Washington and Lee's new 3L year

By Jason Wojciechowski on March 13, 2008 at 5:36 PM

The hot news in the legal blogosphere is that Washington and Lee is overhauling its third year: instead of academic courses, the entire thing will be experiential learning. This will, according to the WSJ Law Blog, include practicing keeping track of billing hours.

Let me first say congratulations to W&L; for taking a big experimental step with their educational program -- it takes guts to implement something like this, and hopefully they display the same guts over the years to keep with it and really try to make it work.

That said, while the heart is in the right place on this, I'm not sure that it is going to work out for them. It strikes me that experiential learning should be incorporate all the way through. Two years of classroom instruction and then a year of, what, basically apprenticeship? All this really does is push what used to be the first year in private practice back into the law schools. That's fine, I guess, if you're trying to make the law firms happy, but in the end, you're still just throwing the students into the "actual practice" portion of things with no real preparation beforehand.

The approach I'd want to take would be more integrated. In the first year, you take Legal Research and Writing, where you're really learning the nuts and bolts of, well, legal research and writing. But that first year is also filled with the usual doctrinal classes, partially to learn doctrine, but more importantly, to learn the way lawyers talk and think about things, so that you can actually fill those lovely briefs you're learning about in LR&W; with substantive, correct-sounding material. None of this is radical. In fact, none of this is a change at all from what's already done.

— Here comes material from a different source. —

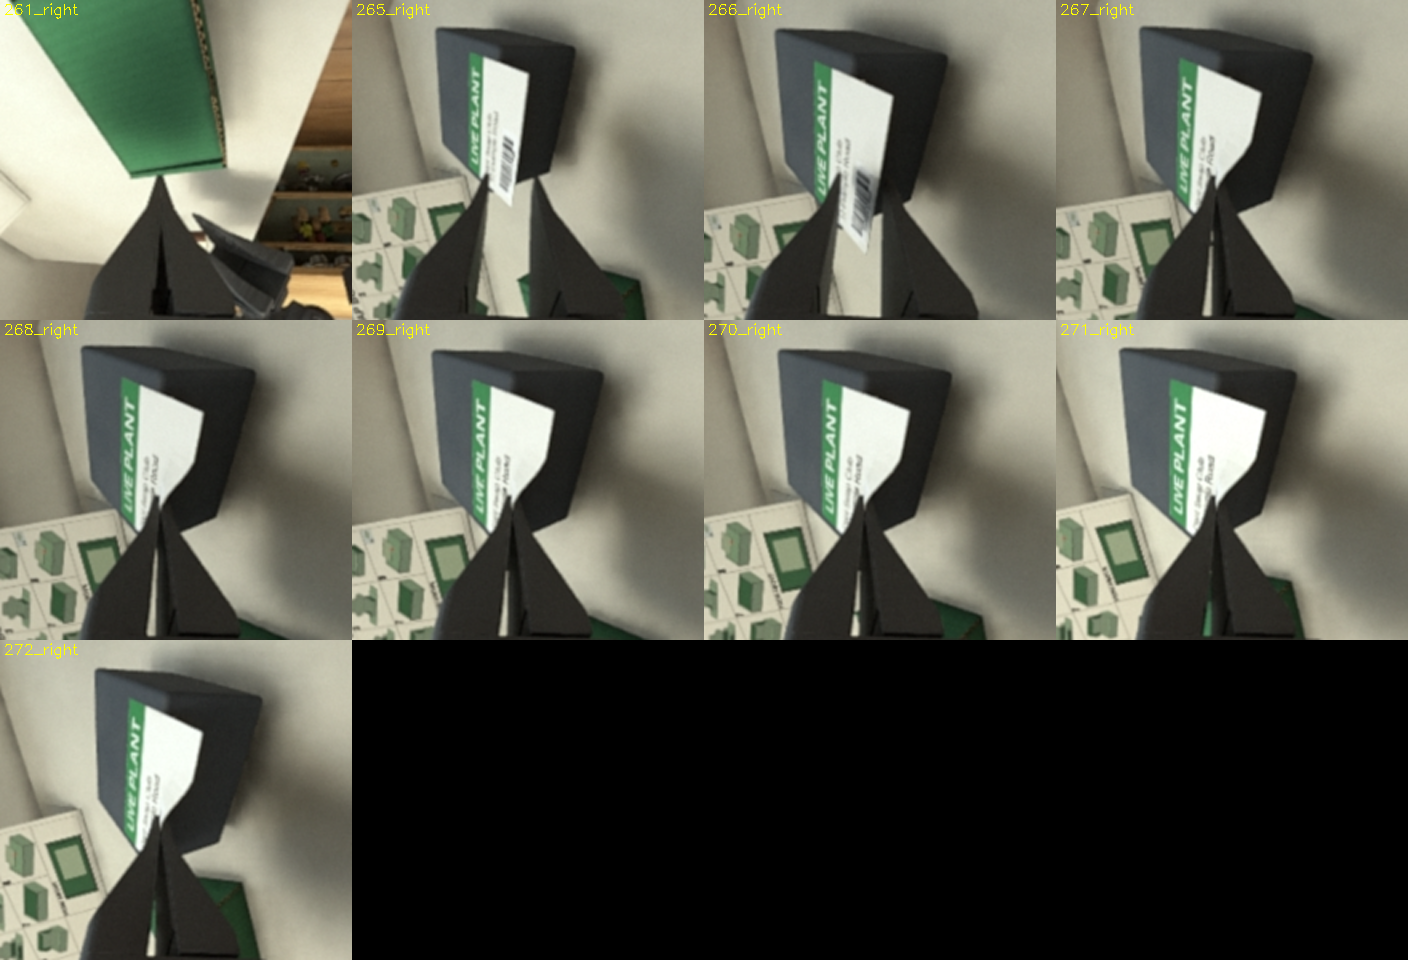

The key, I think, is in the later years, when there ought to be requirements that some not insubstantial portion of your credits should be of the clinical/internship/externship/etc., i.e. experiential, variety. Furthermore, upper-level classes should include semi-experiential components. That is, don't just teach for 40 hours and then make the students write an exam; instead have them file short memos on various topics throughout the semester. Don't just do your silly, unexamined version of Socratic teaching. Set up sessions where students make meaningful contributions, like through oral arguments or perhaps presentations of material.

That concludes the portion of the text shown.